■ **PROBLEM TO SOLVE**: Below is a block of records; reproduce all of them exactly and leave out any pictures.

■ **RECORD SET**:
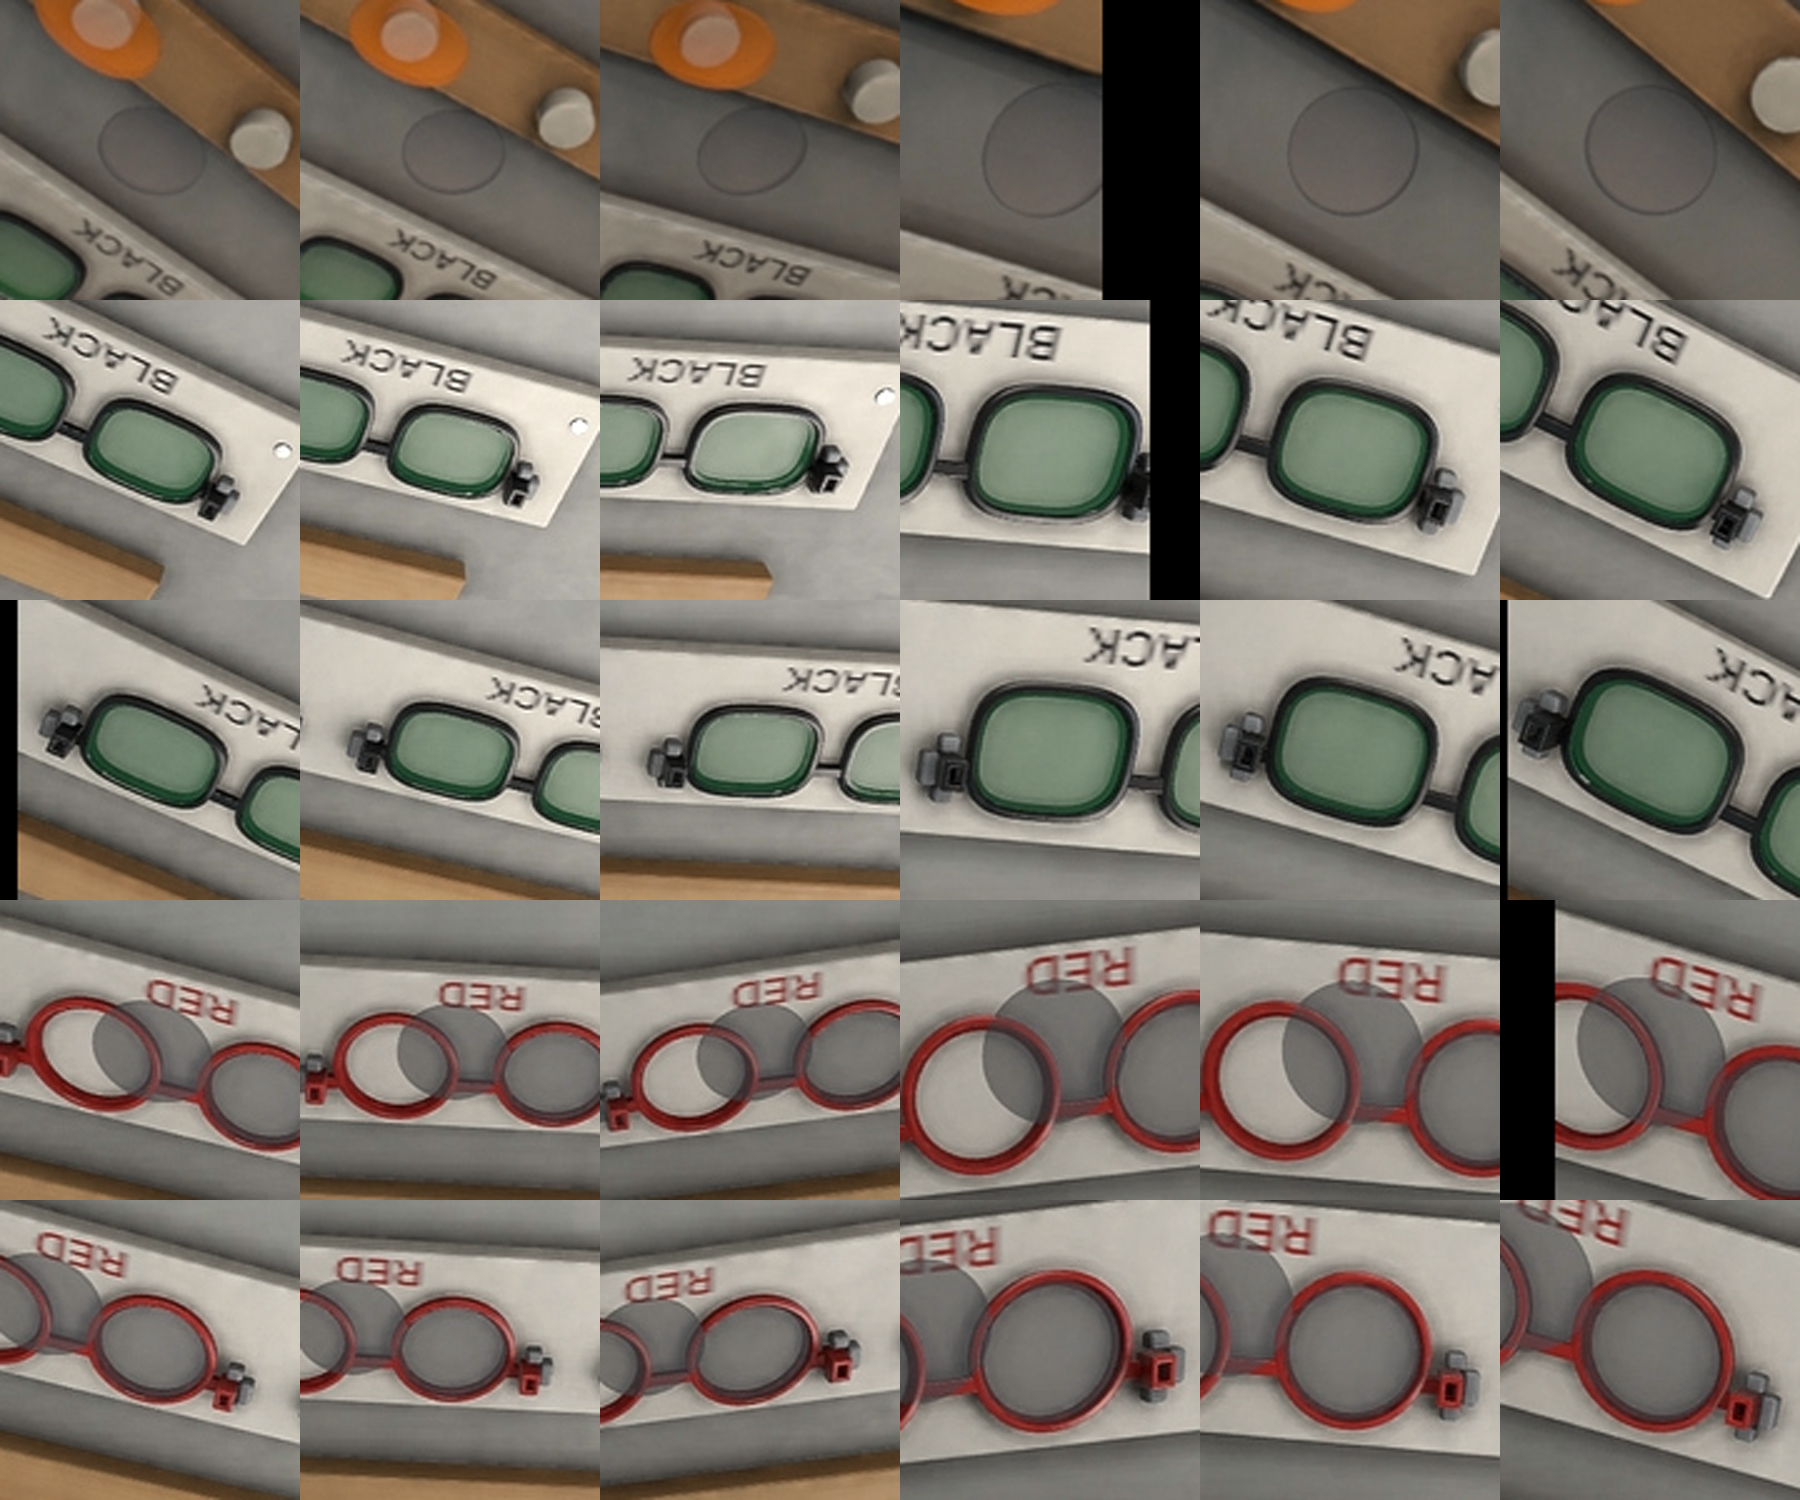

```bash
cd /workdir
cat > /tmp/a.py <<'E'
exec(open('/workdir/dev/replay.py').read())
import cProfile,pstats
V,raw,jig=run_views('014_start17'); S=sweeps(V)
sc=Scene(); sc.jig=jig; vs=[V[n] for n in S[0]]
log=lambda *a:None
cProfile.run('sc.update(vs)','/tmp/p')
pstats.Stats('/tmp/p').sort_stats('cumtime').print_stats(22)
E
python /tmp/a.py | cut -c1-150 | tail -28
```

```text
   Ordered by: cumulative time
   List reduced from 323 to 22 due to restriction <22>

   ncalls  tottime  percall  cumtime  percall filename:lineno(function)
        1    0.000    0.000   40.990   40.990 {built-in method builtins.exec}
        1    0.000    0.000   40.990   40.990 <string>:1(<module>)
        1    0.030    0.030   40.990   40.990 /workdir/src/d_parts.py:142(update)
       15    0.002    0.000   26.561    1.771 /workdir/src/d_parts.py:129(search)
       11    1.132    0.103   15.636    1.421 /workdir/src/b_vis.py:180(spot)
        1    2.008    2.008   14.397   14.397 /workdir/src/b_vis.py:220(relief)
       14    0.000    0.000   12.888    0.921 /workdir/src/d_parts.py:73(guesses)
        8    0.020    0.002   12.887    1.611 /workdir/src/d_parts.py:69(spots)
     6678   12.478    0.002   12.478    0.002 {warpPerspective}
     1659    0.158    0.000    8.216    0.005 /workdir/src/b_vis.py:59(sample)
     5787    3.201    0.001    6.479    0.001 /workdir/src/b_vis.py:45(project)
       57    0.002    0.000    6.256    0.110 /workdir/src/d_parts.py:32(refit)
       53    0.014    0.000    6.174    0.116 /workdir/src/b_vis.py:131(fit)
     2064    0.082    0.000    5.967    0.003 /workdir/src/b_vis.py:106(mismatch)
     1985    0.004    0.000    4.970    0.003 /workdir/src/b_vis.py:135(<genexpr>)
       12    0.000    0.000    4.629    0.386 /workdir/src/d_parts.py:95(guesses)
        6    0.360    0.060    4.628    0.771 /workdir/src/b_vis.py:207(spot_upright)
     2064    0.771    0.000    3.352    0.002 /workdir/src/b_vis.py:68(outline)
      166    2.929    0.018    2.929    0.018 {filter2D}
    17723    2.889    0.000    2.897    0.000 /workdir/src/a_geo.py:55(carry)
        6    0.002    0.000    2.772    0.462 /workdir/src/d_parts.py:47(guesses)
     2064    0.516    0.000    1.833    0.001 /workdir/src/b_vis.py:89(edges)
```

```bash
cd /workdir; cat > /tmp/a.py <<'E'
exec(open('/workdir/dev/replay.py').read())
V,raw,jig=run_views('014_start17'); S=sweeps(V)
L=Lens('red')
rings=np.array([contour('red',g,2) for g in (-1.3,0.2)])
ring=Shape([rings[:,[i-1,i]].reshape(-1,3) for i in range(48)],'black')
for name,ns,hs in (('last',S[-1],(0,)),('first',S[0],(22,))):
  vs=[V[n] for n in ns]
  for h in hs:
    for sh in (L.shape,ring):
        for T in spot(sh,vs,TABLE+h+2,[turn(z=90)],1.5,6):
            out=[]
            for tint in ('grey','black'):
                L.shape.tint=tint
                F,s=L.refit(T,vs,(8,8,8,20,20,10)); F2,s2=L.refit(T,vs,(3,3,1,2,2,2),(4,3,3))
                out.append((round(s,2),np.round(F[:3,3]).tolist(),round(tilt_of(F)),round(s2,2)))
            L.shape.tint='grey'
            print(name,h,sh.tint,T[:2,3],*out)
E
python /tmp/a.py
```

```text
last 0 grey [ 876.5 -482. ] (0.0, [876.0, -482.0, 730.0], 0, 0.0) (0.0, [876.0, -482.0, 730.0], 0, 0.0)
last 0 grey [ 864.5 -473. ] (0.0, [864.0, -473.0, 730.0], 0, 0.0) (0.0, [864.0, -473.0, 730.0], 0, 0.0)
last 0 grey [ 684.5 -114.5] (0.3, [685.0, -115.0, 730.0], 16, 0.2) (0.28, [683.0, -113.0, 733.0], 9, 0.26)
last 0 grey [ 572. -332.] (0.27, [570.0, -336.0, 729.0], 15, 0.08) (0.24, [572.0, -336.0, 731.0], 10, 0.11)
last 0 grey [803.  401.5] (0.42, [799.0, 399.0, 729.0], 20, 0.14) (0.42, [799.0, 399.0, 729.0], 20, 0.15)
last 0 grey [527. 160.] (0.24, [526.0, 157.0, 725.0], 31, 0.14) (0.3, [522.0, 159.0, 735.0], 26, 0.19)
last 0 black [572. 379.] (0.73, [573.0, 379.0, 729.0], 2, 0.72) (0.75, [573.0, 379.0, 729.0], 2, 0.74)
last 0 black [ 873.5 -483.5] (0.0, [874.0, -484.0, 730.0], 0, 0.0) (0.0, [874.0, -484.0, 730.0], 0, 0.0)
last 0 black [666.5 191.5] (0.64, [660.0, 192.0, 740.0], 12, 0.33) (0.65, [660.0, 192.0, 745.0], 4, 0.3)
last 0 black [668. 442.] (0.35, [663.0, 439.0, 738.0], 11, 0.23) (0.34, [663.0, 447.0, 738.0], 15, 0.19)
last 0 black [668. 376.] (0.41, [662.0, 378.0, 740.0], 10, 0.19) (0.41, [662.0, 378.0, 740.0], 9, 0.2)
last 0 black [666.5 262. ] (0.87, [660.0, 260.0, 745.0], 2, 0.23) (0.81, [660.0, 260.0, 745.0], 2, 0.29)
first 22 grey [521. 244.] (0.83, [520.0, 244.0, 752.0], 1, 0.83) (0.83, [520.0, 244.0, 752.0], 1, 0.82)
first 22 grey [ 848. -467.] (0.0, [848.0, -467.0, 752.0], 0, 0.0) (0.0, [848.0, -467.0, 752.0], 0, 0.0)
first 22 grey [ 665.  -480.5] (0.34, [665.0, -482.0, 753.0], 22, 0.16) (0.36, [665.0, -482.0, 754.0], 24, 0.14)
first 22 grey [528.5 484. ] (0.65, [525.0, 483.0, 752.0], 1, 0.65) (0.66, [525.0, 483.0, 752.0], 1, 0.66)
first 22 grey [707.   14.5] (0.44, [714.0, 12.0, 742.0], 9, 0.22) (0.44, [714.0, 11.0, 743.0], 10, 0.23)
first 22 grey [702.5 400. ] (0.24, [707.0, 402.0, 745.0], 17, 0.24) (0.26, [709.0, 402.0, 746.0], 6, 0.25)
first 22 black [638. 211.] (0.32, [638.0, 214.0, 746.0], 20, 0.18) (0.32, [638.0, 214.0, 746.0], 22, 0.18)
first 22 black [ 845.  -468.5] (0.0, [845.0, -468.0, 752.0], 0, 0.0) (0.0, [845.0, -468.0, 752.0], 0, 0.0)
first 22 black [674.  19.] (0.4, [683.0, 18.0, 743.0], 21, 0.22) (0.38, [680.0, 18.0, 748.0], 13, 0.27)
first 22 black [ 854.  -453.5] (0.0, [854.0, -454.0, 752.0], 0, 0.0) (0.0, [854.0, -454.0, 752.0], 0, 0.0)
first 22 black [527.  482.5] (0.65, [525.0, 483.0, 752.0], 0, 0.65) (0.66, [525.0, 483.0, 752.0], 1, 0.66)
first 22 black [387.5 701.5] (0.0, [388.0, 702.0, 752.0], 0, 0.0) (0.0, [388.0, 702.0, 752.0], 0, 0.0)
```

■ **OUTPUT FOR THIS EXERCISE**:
```bash
cd /workdir
cat > /tmp/a.py <<'E'
exec(open('/workdir/dev/replay.py').read())
import cProfile,pstats
V,raw,jig=run_views('014_start17'); S=sweeps(V)
sc=Scene(); sc.jig=jig; vs=[V[n] for n in S[0]]
log=lambda *a:None
cProfile.run('sc.update(vs)','/tmp/p')
pstats.Stats('/tmp/p').sort_stats('cumtime').print_stats(22)
E
python /tmp/a.py | cut -c1-150 | tail -28
```

```text
   Ordered by: cumulative time
   List reduced from 323 to 22 due to restriction <22>

   ncalls  tottime  percall  cumtime  percall filename:lineno(function)
        1    0.000    0.000   40.990   40.990 {built-in method builtins.exec}
        1    0.000    0.000   40.990   40.990 <string>:1(<module>)
        1    0.030    0.030   40.990   40.990 /workdir/src/d_parts.py:142(update)
       15    0.002    0.000   26.561    1.771 /workdir/src/d_parts.py:129(search)
       11    1.132    0.103   15.636    1.421 /workdir/src/b_vis.py:180(spot)
        1    2.008    2.008   14.397   14.397 /workdir/src/b_vis.py:220(relief)
       14    0.000    0.000   12.888    0.921 /workdir/src/d_parts.py:73(guesses)
        8    0.020    0.002   12.887    1.611 /workdir/src/d_parts.py:69(spots)
     6678   12.478    0.002   12.478    0.002 {warpPerspective}
     1659    0.158    0.000    8.216    0.005 /workdir/src/b_vis.py:59(sample)
     5787    3.201    0.001    6.479    0.001 /workdir/src/b_vis.py:45(project)
       57    0.002    0.000    6.256    0.110 /workdir/src/d_parts.py:32(refit)
       53    0.014    0.000    6.174    0.116 /workdir/src/b_vis.py:131(fit)
     2064    0.082    0.000    5.967    0.003 /workdir/src/b_vis.py:106(mismatch)
     1985    0.004    0.000    4.970    0.003 /workdir/src/b_vis.py:135(<genexpr>)
       12    0.000    0.000    4.629    0.386 /workdir/src/d_parts.py:95(guesses)
        6    0.360    0.060    4.628    0.771 /workdir/src/b_vis.py:207(spot_upright)
     2064    0.771    0.000    3.352    0.002 /workdir/src/b_vis.py:68(outline)
      166    2.929    0.018    2.929    0.018 {filter2D}
    17723    2.889    0.000    2.897    0.000 /workdir/src/a_geo.py:55(carry)
        6    0.002    0.000    2.772    0.462 /workdir/src/d_parts.py:47(guesses)
     2064    0.516    0.000    1.833    0.001 /workdir/src/b_vis.py:89(edges)
```

```bash
cd /workdir; cat > /tmp/a.py <<'E'
exec(open('/workdir/dev/replay.py').read())
V,raw,jig=run_views('014_start17'); S=sweeps(V)
L=Lens('red')
rings=np.array([contour('red',g,2) for g in (-1.3,0.2)])
ring=Shape([rings[:,[i-1,i]].reshape(-1,3) for i in range(48)],'black')
for name,ns,hs in (('last',S[-1],(0,)),('first',S[0],(22,))):
  vs=[V[n] for n in ns]
  for h in hs:
    for sh in (L.shape,ring):
        for T in spot(sh,vs,TABLE+h+2,[turn(z=90)],1.5,6):
            out=[]
            for tint in ('grey','black'):
                L.shape.tint=tint
                F,s=L.refit(T,vs,(8,8,8,20,20,10)); F2,s2=L.refit(T,vs,(3,3,1,2,2,2),(4,3,3))
                out.append((round(s,2),np.round(F[:3,3]).tolist(),round(tilt_of(F)),round(s2,2)))
            L.shape.tint='grey'
            print(name,h,sh.tint,T[:2,3],*out)
E
python /tmp/a.py
```

```text
last 0 grey [ 876.5 -482. ] (0.0, [876.0, -482.0, 730.0], 0, 0.0) (0.0, [876.0, -482.0, 730.0], 0, 0.0)
last 0 grey [ 864.5 -473. ] (0.0, [864.0, -473.0, 730.0], 0, 0.0) (0.0, [864.0, -473.0, 730.0], 0, 0.0)
last 0 grey [ 684.5 -114.5] (0.3, [685.0, -115.0, 730.0], 16, 0.2) (0.28, [683.0, -113.0, 733.0], 9, 0.26)
last 0 grey [ 572. -332.] (0.27, [570.0, -336.0, 729.0], 15, 0.08) (0.24, [572.0, -336.0, 731.0], 10, 0.11)
last 0 grey [803.  401.5] (0.42, [799.0, 399.0, 729.0], 20, 0.14) (0.42, [799.0, 399.0, 729.0], 20, 0.15)
last 0 grey [527. 160.] (0.24, [526.0, 157.0, 725.0], 31, 0.14) (0.3, [522.0, 159.0, 735.0], 26, 0.19)
last 0 black [572. 379.] (0.73, [573.0, 379.0, 729.0], 2, 0.72) (0.75, [573.0, 379.0, 729.0], 2, 0.74)
last 0 black [ 873.5 -483.5] (0.0, [874.0, -484.0, 730.0], 0, 0.0) (0.0, [874.0, -484.0, 730.0], 0, 0.0)
last 0 black [666.5 191.5] (0.64, [660.0, 192.0, 740.0], 12, 0.33) (0.65, [660.0, 192.0, 745.0], 4, 0.3)
last 0 black [668. 442.] (0.35, [663.0, 439.0, 738.0], 11, 0.23) (0.34, [663.0, 447.0, 738.0], 15, 0.19)
last 0 black [668. 376.] (0.41, [662.0, 378.0, 740.0], 10, 0.19) (0.41, [662.0, 378.0, 740.0], 9, 0.2)
last 0 black [666.5 262. ] (0.87, [660.0, 260.0, 745.0], 2, 0.23) (0.81, [660.0, 260.0, 745.0], 2, 0.29)
first 22 grey [521. 244.] (0.83, [520.0, 244.0, 752.0], 1, 0.83) (0.83, [520.0, 244.0, 752.0], 1, 0.82)
first 22 grey [ 848. -467.] (0.0, [848.0, -467.0, 752.0], 0, 0.0) (0.0, [848.0, -467.0, 752.0], 0, 0.0)
first 22 grey [ 665.  -480.5] (0.34, [665.0, -482.0, 753.0], 22, 0.16) (0.36, [665.0, -482.0, 754.0], 24, 0.14)
first 22 grey [528.5 484. ] (0.65, [525.0, 483.0, 752.0], 1, 0.65) (0.66, [525.0, 483.0, 752.0], 1, 0.66)
first 22 grey [707.   14.5] (0.44, [714.0, 12.0, 742.0], 9, 0.22) (0.44, [714.0, 11.0, 743.0], 10, 0.23)
first 22 grey [702.5 400. ] (0.24, [707.0, 402.0, 745.0], 17, 0.24) (0.26, [709.0, 402.0, 746.0], 6, 0.25)
first 22 black [638. 211.] (0.32, [638.0, 214.0, 746.0], 20, 0.18) (0.32, [638.0, 214.0, 746.0], 22, 0.18)
first 22 black [ 845.  -468.5] (0.0, [845.0, -468.0, 752.0], 0, 0.0) (0.0, [845.0, -468.0, 752.0], 0, 0.0)
first 22 black [674.  19.] (0.4, [683.0, 18.0, 743.0], 21, 0.22) (0.38, [680.0, 18.0, 748.0], 13, 0.27)
first 22 black [ 854.  -453.5] (0.0, [854.0, -454.0, 752.0], 0, 0.0) (0.0, [854.0, -454.0, 752.0], 0, 0.0)
first 22 black [527.  482.5] (0.65, [525.0, 483.0, 752.0], 0, 0.65) (0.66, [525.0, 483.0, 752.0], 1, 0.66)
first 22 black [387.5 701.5] (0.0, [388.0, 702.0, 752.0], 0, 0.0) (0.0, [388.0, 702.0, 752.0], 0, 0.0)
```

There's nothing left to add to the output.